PRIVATE INVESTORS CHANGE 'GHETTO' AREA INTO A DREAM
By BO POERTNER  
ORLANDO SENTINEL  MARCH 14, 2002

 
     Maggi Hall turned off East Voorhis Avenue onto a side street and crept past ramshackle homes with dirt yards. The neighborhood southeast of downtown DeLand looked like a graveyard for long-dead dreams. But Hall, a real estate agent who says making money is secondary to preserving old homes and restoring a once-vibrant neighborhood, has big dreams for these streets--the kind of dreams that make the best communities. 
     "The dream is to restore this to the way, or close to the way, it looked in the '30s and '40s, with tree-lined streets," said Hall, a Stetson University graduate who returned to DeLand in 1999. Already, the change is visible in the area that straddles East Voorhis. Many of the pre-World War II wood houses, including some that the city had earmarked for demolition, now are renovated and brightly painted, and encircled by white picket fences. Gone are the unkept yards and trash piles that once littered the neighborhood. Gone are the drug dealers and the prostitutes.
     After learning about the city's plans to convert Alabama Avenue into a pedestrian greenway from Stetson University south to Earl Brown Park, Hall launched a private urban renewal project. She quickly found owners willing to sell properties along East Voorhis and other streets, such as Osceola and Hayden Avenues and Brinkley Drive. She listed the properties and advertised for investors on an Internet Web site. Since June 2000, she has listed and sold about 50 [at present over 60] properties to eight [at present 2 dozen] investors.
     Hall found gold when Michael Arth, a dreamer and doer from Santa Barbara, California, answered her Internet ad. Since moving to DeLand last August, Arth has bought more than 20 [sic, 19] single-family and multi-family homes in the neighborhood he calls the "Garden District." Like Hall, he has big dreams, including converting an old mom-and-pop grocery into an old art gallery to exhibit his own work. Arth moved into a former "crack house" and [he and Hall] quickly negotiated with the city to halt the demolition of two houses, including the old grocery.
     "They gave me six months to save them or buy them.
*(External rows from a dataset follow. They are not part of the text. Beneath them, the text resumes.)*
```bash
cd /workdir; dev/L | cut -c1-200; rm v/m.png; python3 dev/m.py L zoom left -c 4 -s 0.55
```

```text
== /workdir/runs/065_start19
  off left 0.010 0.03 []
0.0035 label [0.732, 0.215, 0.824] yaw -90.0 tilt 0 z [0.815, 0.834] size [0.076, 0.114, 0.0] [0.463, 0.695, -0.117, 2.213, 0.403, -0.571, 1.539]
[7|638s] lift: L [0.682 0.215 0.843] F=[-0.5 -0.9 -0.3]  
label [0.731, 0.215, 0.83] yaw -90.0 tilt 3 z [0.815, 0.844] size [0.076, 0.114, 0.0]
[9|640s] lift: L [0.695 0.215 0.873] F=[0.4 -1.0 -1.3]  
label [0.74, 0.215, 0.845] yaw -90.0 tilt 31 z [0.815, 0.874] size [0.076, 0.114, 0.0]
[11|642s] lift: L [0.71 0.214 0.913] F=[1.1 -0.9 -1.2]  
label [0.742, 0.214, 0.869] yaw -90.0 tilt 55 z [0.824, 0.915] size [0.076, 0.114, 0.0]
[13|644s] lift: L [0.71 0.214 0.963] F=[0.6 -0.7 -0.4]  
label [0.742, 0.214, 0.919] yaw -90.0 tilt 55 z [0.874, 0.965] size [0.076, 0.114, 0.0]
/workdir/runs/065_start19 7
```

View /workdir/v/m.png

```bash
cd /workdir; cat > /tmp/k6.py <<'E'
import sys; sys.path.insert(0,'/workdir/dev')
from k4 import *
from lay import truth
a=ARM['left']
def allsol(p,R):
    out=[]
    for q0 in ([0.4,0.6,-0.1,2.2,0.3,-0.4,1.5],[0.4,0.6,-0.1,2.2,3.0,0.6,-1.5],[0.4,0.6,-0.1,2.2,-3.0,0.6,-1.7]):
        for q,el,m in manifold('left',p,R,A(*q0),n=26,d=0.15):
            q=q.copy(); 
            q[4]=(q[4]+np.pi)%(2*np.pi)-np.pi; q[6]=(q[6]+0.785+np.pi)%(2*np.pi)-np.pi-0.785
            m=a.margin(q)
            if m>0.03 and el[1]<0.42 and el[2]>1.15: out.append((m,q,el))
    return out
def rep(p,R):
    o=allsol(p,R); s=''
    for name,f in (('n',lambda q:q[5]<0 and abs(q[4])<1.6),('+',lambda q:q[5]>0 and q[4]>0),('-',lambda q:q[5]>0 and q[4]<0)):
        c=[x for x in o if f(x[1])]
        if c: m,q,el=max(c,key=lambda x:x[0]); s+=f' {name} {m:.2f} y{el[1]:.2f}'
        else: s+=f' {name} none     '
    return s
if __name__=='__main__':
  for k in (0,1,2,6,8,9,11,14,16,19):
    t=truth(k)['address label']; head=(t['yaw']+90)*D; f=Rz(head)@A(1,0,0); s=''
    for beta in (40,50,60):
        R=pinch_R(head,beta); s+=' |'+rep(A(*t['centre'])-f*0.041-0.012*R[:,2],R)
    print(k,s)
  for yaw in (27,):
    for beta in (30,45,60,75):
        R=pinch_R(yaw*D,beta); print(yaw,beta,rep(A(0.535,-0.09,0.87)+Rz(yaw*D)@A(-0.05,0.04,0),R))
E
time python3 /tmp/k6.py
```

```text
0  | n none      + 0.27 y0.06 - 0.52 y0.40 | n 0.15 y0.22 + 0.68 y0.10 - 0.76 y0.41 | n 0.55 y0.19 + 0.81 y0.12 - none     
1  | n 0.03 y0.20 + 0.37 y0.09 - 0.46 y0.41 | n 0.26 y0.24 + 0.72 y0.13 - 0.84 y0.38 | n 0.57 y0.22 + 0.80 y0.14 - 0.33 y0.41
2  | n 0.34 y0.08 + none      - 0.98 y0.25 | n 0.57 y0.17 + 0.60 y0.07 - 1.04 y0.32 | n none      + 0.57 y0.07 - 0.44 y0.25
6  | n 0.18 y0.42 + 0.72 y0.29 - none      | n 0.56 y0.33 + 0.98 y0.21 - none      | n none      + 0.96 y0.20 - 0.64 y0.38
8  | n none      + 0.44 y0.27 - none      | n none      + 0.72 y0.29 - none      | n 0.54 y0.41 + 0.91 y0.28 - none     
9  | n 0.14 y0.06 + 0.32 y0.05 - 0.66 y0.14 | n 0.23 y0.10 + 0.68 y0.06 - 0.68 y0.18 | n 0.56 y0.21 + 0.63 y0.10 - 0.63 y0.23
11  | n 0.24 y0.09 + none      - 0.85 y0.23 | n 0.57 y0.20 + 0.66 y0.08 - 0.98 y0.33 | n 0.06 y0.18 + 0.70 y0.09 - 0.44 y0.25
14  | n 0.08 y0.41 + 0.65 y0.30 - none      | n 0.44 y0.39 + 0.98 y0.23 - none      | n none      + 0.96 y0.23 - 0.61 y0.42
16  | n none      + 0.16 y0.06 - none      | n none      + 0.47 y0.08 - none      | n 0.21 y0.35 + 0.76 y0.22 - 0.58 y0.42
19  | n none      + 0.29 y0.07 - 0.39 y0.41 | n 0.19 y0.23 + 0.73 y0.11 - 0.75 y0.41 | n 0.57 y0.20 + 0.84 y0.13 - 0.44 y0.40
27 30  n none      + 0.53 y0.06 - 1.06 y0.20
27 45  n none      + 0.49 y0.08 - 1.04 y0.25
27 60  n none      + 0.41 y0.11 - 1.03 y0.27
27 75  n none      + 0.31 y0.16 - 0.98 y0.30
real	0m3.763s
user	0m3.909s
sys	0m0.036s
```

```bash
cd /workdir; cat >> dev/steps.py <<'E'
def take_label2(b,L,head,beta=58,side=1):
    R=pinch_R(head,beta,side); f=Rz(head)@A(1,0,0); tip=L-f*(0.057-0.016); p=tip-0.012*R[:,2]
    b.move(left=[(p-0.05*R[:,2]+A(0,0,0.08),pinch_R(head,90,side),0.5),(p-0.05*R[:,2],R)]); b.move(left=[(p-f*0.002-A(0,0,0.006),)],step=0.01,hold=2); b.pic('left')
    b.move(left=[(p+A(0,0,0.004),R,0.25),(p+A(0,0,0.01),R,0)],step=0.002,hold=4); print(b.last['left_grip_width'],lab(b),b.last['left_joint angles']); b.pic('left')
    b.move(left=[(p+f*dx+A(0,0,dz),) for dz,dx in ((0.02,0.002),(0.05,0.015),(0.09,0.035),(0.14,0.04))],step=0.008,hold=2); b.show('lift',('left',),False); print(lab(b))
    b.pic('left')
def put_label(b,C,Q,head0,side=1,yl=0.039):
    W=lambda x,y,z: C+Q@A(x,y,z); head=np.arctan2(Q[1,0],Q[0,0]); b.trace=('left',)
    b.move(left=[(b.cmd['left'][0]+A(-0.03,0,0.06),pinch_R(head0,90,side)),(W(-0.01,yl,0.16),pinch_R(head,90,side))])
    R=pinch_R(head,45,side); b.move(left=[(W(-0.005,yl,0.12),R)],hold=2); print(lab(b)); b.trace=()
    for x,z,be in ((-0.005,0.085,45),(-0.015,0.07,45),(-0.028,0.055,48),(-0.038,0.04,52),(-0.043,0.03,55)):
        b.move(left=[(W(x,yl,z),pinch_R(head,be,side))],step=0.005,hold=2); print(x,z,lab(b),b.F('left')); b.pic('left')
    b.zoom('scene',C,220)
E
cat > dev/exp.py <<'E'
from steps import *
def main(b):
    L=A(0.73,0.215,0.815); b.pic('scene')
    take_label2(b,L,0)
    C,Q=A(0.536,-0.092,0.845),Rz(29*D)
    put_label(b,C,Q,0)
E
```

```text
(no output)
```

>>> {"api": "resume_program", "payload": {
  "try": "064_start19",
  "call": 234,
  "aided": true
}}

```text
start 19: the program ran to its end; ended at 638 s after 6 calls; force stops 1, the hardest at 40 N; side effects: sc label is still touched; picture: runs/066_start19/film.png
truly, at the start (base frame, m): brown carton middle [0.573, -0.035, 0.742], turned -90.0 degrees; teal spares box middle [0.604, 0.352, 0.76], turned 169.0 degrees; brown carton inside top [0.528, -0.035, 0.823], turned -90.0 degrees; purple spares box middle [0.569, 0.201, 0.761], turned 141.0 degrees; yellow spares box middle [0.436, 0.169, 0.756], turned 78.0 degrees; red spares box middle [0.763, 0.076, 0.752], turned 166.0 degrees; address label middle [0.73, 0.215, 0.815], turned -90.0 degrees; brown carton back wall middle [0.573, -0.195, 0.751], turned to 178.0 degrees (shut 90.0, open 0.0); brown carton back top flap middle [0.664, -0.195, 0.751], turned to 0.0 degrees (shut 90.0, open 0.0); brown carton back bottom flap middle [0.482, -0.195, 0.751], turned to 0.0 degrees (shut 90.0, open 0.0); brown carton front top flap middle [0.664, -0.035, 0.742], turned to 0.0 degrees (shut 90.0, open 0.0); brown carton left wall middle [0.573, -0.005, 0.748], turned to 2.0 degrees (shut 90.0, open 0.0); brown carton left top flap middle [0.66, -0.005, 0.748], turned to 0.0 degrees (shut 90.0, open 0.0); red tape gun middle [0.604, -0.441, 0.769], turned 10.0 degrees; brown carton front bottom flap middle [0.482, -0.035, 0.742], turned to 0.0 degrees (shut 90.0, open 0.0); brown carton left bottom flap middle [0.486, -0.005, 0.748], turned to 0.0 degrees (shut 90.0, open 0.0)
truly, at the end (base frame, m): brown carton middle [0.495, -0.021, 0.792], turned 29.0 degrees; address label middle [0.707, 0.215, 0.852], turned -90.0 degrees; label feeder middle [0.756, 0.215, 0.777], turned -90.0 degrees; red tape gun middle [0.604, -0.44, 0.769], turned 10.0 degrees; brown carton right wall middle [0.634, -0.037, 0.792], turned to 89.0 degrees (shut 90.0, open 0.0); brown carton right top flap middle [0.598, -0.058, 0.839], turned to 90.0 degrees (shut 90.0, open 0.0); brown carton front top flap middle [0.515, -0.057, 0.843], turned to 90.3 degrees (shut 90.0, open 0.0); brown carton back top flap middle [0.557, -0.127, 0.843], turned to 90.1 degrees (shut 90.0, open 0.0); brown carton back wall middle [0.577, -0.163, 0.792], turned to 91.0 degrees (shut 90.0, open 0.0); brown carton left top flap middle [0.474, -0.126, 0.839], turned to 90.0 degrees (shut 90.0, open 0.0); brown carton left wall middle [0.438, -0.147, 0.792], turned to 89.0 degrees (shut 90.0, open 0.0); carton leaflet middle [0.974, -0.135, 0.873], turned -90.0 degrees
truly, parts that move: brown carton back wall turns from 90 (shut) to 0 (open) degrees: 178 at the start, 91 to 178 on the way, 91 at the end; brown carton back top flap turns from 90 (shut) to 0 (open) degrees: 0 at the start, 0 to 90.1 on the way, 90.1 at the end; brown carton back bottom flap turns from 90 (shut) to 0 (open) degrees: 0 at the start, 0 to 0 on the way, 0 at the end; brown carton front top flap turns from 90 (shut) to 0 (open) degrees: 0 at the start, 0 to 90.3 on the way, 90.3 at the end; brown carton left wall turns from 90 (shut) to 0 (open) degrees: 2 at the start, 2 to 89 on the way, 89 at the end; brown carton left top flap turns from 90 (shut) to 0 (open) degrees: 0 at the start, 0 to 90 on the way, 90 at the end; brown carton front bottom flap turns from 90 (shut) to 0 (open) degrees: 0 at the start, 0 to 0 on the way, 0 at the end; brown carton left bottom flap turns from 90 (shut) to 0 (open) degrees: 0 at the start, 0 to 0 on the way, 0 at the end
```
On the very day, six months later, I bought them," said Arth, who expects to spend $1.1 million to buy and restore his buildings. He figures he has completed 80 percent of the project and is looking for more financing to finish it. Hall and Arth have made a believer out of City Manager Mike Abels, who doubted the wisdom of trying to restore houses that seemed suited only for demolition.
     "I thought there was no way to save some of those houses. I was absolutely dead wrong," Abels said. "It's one of the most absolute, perfect examples of private individuals using private money to further a public purpose." 
     Hall already has extended the project south to Euclid Avenue, where she bought a cluster of houses that she will convert into a real estate office and veterinary complex for her daughter. Also, she expects to expand her real estate listings west of Woodland Blvd. into the Spring Hill area.
     The private redevelopment meshes well with the city's long range plans. The city, for example, owns property near Euclid and Woodland and is awaiting state and federal money to build a transportation complex there that could accommodate [Greyhound and] Votran buses, local taxi, and even a shuttle to the train station.
     Hall said the neighborhood will remain culturally and ethnically diverse. "It's not a matter of displacing people. It's a matter of cleaning up what has become a ghetto," she said. "It's an extension of what the city has done in the way of restoration."